Background: The investigation aims to represent the activity of sarpogrelate, a particular 5-HT (2A) receptor blocker, in reducing myocardial injury prompted by extended haul utilization of D2 agonist drugs in diabetic rats. Dopamine D2 agonists are notable medications in the treatment of Parkinsonism, hyperprolactinemia, and hyperglycemia. An affiliation showed between the enlistment of myocardial injury ailment and long term treatment with dopamine D2 agonist drugs identified with the partial initiation of 5-HT 2a receptors. Methods: Both bromocriptine and cabergoline were managed independently and combined with sarpogelate for about a month to diabetic nephropathy rats. Both tail-cuff blood pressure and BGL were recorded weekly. For all animals, kidney hypertrophy index, serum creatinine, blood urea nitrogen, alanine transaminase, and aspartate transaminase levels were measured after one month of treatment. The severity of the cardiac injury was assessed by the estimation of LDH-1, cardiac troponin I, and TNFα. Triphenyl tetrazolium chloride staining method used to determine experimental myocardial infarction (MI) size. Results: Bromocriptine and cabergoline created a significant reduction in BGL, BP, and kidney hypertrophy index in diabetic nephropathy rats. Administration of bromocriptine, cabergoline, alone, or in combination with sarbogrelate fundamentally diminished blood concentrations of ALP, AST, urea, and creatinine. Bromocriptine and cabergoline alone showed noteworthy ascending of LDH-1, Troponin I, and TNFα1 levels in the serum (p<0.05). Paradoxically, utilizing bromocriptine and cabergoline with sarpogrelate treatment altogether diminished the degree of the myocardial biomarkers in the serum. A mix of bromocriptine or cabergoline with sarpogrelate diminished the level of the myocardial infarct size in the heart assessed utilizing the TTC staining method. Conclusions: The examination exhibited that both bromocriptine and cabergoline could be utilized safely in blend with sarpogrelate for a long duration of treatment for diseases like hypertension and diabetes.

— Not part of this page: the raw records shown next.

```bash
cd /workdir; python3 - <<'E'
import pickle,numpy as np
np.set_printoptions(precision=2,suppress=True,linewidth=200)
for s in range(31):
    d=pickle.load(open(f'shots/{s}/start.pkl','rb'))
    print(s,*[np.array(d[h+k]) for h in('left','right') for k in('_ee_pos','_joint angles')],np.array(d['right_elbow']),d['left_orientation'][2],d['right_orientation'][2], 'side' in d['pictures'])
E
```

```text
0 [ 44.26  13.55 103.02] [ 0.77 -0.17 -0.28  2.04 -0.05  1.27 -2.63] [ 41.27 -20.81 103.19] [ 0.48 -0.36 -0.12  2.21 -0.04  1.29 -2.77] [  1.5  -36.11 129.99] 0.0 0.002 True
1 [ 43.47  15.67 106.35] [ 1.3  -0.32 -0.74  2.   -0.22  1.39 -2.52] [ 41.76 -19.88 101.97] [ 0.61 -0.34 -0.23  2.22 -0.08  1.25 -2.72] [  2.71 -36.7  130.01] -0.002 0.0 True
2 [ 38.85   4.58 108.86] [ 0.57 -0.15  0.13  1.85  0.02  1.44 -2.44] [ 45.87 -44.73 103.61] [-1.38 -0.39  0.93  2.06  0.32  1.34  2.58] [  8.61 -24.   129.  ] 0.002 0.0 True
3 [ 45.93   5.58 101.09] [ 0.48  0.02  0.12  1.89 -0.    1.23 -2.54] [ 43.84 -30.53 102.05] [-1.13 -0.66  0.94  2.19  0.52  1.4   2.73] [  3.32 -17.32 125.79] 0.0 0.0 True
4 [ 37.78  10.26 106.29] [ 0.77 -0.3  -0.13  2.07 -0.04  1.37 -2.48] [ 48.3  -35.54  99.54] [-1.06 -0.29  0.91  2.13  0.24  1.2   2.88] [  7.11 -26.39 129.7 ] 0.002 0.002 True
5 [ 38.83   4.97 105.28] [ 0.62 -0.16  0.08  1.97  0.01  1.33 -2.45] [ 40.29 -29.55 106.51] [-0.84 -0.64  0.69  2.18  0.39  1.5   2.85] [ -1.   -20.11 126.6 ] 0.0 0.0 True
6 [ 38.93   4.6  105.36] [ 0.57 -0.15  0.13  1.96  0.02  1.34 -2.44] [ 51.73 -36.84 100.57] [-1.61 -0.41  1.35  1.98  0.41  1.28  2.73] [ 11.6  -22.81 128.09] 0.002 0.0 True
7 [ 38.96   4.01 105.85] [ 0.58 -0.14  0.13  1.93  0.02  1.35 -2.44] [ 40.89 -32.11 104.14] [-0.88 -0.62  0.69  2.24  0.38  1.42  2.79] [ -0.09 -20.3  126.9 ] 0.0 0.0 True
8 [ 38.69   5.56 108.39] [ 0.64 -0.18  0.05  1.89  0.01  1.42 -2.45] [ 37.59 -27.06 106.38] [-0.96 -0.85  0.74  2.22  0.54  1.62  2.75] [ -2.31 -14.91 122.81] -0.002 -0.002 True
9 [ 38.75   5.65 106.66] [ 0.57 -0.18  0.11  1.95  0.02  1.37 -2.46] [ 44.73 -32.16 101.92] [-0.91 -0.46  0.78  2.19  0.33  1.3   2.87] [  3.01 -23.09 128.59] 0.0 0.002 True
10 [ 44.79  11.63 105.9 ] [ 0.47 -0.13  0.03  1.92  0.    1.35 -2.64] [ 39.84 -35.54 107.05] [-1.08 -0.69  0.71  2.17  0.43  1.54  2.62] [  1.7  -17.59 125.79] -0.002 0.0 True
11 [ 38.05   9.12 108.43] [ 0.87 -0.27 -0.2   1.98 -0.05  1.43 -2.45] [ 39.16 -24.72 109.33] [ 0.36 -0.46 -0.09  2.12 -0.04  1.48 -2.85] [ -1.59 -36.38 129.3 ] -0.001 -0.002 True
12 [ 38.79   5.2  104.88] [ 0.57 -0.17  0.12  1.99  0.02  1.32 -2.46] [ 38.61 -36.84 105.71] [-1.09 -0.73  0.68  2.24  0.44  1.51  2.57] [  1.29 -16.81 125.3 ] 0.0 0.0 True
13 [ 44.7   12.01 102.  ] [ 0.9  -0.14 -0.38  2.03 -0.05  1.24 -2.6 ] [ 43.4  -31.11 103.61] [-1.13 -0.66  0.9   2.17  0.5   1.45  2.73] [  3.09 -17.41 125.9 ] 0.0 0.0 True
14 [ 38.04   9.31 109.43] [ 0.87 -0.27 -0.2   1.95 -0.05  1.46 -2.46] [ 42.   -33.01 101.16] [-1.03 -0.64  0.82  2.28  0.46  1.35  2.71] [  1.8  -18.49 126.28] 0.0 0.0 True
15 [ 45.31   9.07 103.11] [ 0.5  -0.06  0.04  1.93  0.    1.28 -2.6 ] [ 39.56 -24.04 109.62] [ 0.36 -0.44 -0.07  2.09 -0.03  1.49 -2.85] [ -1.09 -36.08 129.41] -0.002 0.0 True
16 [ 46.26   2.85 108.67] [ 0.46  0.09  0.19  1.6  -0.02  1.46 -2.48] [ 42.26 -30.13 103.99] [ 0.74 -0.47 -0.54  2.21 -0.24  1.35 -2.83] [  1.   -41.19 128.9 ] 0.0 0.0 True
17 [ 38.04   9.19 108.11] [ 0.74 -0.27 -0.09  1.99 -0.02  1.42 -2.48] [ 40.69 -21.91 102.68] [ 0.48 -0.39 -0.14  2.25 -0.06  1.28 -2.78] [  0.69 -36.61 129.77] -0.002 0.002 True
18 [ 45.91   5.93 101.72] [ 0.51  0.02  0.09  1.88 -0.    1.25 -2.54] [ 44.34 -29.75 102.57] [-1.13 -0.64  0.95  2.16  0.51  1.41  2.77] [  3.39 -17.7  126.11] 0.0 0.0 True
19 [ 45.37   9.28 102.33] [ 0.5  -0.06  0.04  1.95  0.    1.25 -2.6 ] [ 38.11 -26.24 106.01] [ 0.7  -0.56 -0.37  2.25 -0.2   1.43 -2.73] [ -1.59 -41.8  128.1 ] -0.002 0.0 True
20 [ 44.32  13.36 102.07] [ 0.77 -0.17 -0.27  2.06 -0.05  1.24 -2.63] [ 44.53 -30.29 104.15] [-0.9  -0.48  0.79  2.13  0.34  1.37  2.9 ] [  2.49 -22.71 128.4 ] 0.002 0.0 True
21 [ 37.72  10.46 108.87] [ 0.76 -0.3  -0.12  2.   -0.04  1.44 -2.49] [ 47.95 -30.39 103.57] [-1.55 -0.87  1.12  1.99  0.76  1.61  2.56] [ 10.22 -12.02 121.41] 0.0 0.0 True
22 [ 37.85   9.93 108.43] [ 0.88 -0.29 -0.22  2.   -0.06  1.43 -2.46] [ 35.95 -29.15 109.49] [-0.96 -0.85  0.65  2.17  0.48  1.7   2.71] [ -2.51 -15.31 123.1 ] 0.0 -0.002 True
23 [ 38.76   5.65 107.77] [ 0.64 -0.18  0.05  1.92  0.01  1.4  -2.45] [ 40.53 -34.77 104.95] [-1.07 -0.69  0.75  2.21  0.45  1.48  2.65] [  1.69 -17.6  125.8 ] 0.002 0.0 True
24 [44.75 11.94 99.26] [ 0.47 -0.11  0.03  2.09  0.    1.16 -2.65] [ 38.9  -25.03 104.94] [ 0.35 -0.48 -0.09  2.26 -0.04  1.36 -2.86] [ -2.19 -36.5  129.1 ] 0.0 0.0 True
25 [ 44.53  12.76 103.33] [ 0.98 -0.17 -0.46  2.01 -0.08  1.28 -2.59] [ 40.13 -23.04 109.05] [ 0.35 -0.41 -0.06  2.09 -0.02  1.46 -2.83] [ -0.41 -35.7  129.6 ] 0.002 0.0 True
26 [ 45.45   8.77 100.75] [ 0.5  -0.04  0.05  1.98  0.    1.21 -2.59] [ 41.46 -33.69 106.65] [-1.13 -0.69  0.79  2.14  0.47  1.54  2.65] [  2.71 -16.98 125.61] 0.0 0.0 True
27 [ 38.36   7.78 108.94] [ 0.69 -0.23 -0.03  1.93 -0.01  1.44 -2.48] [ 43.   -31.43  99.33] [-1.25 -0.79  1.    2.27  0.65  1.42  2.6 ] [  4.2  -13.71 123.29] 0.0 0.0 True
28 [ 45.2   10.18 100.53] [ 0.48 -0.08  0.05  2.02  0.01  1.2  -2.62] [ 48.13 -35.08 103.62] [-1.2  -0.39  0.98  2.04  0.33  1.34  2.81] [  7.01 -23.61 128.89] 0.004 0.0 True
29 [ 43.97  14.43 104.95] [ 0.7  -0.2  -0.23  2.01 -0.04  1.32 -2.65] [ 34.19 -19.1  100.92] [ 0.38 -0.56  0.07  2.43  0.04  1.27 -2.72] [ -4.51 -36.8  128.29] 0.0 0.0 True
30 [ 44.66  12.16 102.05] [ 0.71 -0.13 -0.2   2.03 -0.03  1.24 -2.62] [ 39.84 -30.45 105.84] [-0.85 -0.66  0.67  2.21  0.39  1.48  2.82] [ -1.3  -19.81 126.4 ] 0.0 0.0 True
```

MON-692 Effect of High Salt Diet on Kidney Weight in Neonatal Streptozotocin Induced Noninsulin Dependent Diabetic Rats

Diabetic kidney hypertrophy may contribute to the development of diabetic kidney disease. Hyperglycemia is recognized as a cause for the kidney endangerment. Salt may accelerate progression of kidney disease in diabetes. To further study the effect of high salt intake on kidney disease we used neonatal streptozotocin induced Noninsulin Dependent Diabetic (NIDD) rats fed ad libitum with regular Purina chow and 2% salt Purina chow. Rats in 5 groups were sacrificed at 6 weeks. Each group had 5–7 rats of diabetics on 2% salt and on regular chow and controls on 2% salt and on regular chow. Blood glucose in diabetics on salt ranged between 185±19–576±20 and in diabetics on regular chow 184±20–458±78 mg/dl. Controls on 2% salt 105±8.6–133±10.3 and controls on regular chow 110±8.9 - 130±3.11. Kidney weights in diabetics on salt was 1.85±0.09–2.0±0.06 gr, diabetics on regular chow 1.6±0.04 - 1.56±0.06 controls on salt 1.19±0.03–1.32±0.05 and controls on regular chow 1.23±0.03. Blood glucose in diabetics on salt and on regular chow was higher than in controls p˂0.05 but did not differ between the diabetic groups. Kidney weight was increased in both diabetic groups compared with controls p˂0.05 and was increased in diabetics on salt compared with diabetics on regular chow p˂0.05 at all glucose levels. Controls on salt and on regular chow had similar kidney weights. Also kidney weight relative to body weight was higher in diabetics than in controls p˂0.05 and was higher in diabetics on salt compared to diabetics on regular chow p˂0.05, but there was no difference between controls on salt and controls on regular diet. Kidney % of water was similar in all four groups but protein to kidney DNA ratio was higher in the diabetic groups p˂0.05 confirming the kidney hypertrophy. Insulin sensitivity measured in controls was not different between groups when glucose transport, glucose oxidation and lipogenesis were measured in fat cells showing no effect of salt on insulin sensitivity. We suggest that high salt intake is an additional risk factor for increased kidney weight in NIDDM that is additive to that of the prevailing glycemia.